春草飞长,暖风里,花粉飘扬。
宦者张祐不住地擦着鼻水,双目涨红,喷嚏连连,简直有种死了算了的感觉。
崇光宫那边传来消息,言乙弗女可能有娠,可太后只闲闲来了一句“那又如何”,便笑着将人打发了。
“就算她怀妊了,一定就是男婴吗?你何以确定能撼动宏儿的地位?继承人是说更换就更换得了的幺?就算第豆胤有易储的心,我也有一万种方法令她生不下来,或生产后莫名死在床上呢。

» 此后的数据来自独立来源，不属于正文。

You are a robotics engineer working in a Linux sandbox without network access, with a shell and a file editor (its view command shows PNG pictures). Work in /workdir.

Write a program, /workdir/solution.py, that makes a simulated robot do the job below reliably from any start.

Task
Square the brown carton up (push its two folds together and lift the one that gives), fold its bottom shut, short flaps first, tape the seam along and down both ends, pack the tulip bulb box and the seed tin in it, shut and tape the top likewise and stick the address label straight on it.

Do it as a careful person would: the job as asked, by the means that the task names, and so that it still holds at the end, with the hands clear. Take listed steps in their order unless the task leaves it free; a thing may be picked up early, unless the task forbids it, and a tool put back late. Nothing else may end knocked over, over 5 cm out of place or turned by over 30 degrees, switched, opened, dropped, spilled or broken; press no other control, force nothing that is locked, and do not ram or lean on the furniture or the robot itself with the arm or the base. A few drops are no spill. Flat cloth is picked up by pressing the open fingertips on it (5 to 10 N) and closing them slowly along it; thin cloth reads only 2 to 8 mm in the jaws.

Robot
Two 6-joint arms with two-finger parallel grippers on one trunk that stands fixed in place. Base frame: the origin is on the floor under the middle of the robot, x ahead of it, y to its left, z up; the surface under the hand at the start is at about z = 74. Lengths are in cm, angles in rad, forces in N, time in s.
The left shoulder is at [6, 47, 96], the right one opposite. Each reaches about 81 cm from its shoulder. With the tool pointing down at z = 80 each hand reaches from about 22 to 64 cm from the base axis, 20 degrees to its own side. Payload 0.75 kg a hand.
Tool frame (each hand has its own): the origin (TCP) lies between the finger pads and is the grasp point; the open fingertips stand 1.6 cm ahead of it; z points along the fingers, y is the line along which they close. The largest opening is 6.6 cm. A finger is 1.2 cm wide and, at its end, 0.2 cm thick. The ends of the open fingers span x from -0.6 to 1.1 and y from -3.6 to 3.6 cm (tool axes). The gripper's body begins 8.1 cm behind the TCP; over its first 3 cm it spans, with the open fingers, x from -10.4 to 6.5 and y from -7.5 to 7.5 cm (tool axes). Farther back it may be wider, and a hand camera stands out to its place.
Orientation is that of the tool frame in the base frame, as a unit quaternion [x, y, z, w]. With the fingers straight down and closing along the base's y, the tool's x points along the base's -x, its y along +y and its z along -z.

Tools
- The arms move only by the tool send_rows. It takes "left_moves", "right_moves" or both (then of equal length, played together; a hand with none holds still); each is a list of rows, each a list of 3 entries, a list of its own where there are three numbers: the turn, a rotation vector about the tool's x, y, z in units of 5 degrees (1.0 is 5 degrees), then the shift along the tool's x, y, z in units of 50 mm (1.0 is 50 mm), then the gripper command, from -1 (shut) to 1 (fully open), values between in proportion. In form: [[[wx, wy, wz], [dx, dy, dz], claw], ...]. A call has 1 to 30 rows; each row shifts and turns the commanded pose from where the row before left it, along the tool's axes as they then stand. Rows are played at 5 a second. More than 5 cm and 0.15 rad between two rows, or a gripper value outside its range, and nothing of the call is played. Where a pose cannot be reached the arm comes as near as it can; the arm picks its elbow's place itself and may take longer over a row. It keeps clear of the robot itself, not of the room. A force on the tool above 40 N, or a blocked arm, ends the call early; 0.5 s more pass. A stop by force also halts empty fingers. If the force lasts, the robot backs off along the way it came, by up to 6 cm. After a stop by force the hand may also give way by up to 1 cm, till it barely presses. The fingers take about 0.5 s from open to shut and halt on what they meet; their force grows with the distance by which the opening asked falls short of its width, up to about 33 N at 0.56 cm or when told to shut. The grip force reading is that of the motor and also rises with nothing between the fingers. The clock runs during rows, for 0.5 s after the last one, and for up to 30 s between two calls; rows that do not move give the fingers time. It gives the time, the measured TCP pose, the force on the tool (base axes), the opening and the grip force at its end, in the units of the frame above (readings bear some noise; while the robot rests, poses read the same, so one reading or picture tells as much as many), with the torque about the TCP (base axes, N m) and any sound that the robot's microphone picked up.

”
——太自信了,正如李奕死前的她,以为除掉最大的贵族,自己便可高枕无忧了,殊不知继子亦不容小觑。
他正色固执不可,劝谏她早除隐患,却因乱溅的鼻液,被推搡着遣走了。。。
“我近来,时时梦到父亲,满脸是血的,与我相对无言。彼时,他为一郡太守,是何等显贵啊。谁知祸在旦夕,朝廷找借口诛了他,我则充了腐刑。我们父子天人永隔,张家就此绝嗣,都是因了拓拔人!本来我投靠太后,就是看中她的潜力,结果呢,几年下来,此女不知是怕了,还是安稳惯了,就这幺消沈下去、一事无成。我这些年来积劳成疾,去岁开始又发心疾,也不知道还有几年活头。不能再怎幺被动地等下去了,我必须得做点什幺,否则,九泉之下有何面目见父亲?!”一个人静坐于门窗紧闭的室内,张祐以安定(于今甘肃)乡音喃喃自语道。